Cryptographically enabled ports tree.
Paul Robinson
paul at iconoplex.co.uk
Mon Jun 23 07:42:17 PDT 2003
On Mon, Jun 23, 2003 at 04:20:59PM +0200, William Fletcher wrote:
> All I really want, is to know that my /usr/src and /usr/ports
> aren't screwed up, can't be trojaned by somebody on my local lan.
But you don't mind them being trojanned by somebody with cvs commit bit on
the CVS servers that your ports and /usr/src come from?
> I don't trust local networks, especially ones with all sorts of
> clowns running all sorts of installations.
You don't trust your local network, but you do trust the rest of the
Internet? I want to meet you. You're funny.

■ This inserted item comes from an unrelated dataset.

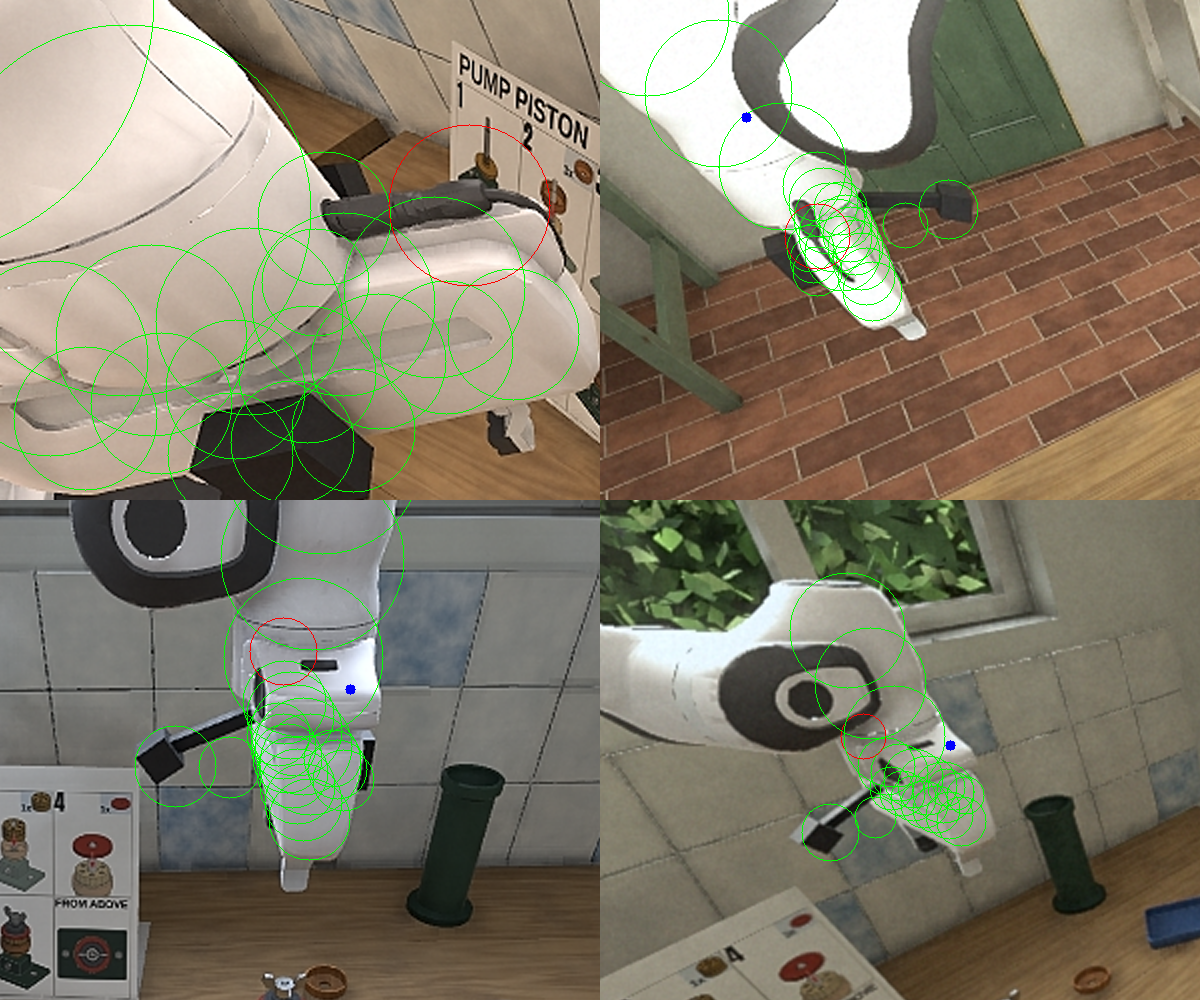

You're worse than the guy I know whose Solaris boxes keep getting rooted and
he just re-installs the original OS without patching because "they'll get
in
eventually anyway".
Crypto-signing ports and packages does not solve the problem you want to
solve. It just creates a sense of false security. If you are paranoid,
inspect source before running make. If you don't want to, accept you have to
trust the site it came from. If you can't inspect the source and you can't
trust the site, either don't run the code, expect to be 0wned one day, or
delete your FreeBSD parition and buy all your software from an approved
Microsoft reseller[1].
Personally, I trust occasional inspections over code, watching the output of
the cvs grab in the daily run, and trusting the sites I got it from. If they
were crypto-signed I would:
- not see ports being upgraded so quickly
- be trusting somebody I don't know anyway who is just the passphrase holder
for a key belonging to a project made up of volunteers who created a signing
authority that doesn't actually exist as a legal entity (Lord Archer has
more credibility than that)
- expect more ports to fail to build
- expect more porters to ask "wtf is the point? I'll just keep it on Linux
because it's easy and I'm lazy"
- realise that I have approximately 0% more security for 10% more effort on
the porters part
This is soooooo bikeshed it makes my installer thread from last week look
critical to the project's success... which obviously it isn't[2] to anybody
but me. :-))
--
Paul Robinson
[1] It goes without saying, this is not sensible advice. I was being ironic.
buying your software from an approved MS reseller is the quickest way to
your machine being ripped apart by 14-year olds in California I know. With
the exception of 2003 Server, which seems fine. To me.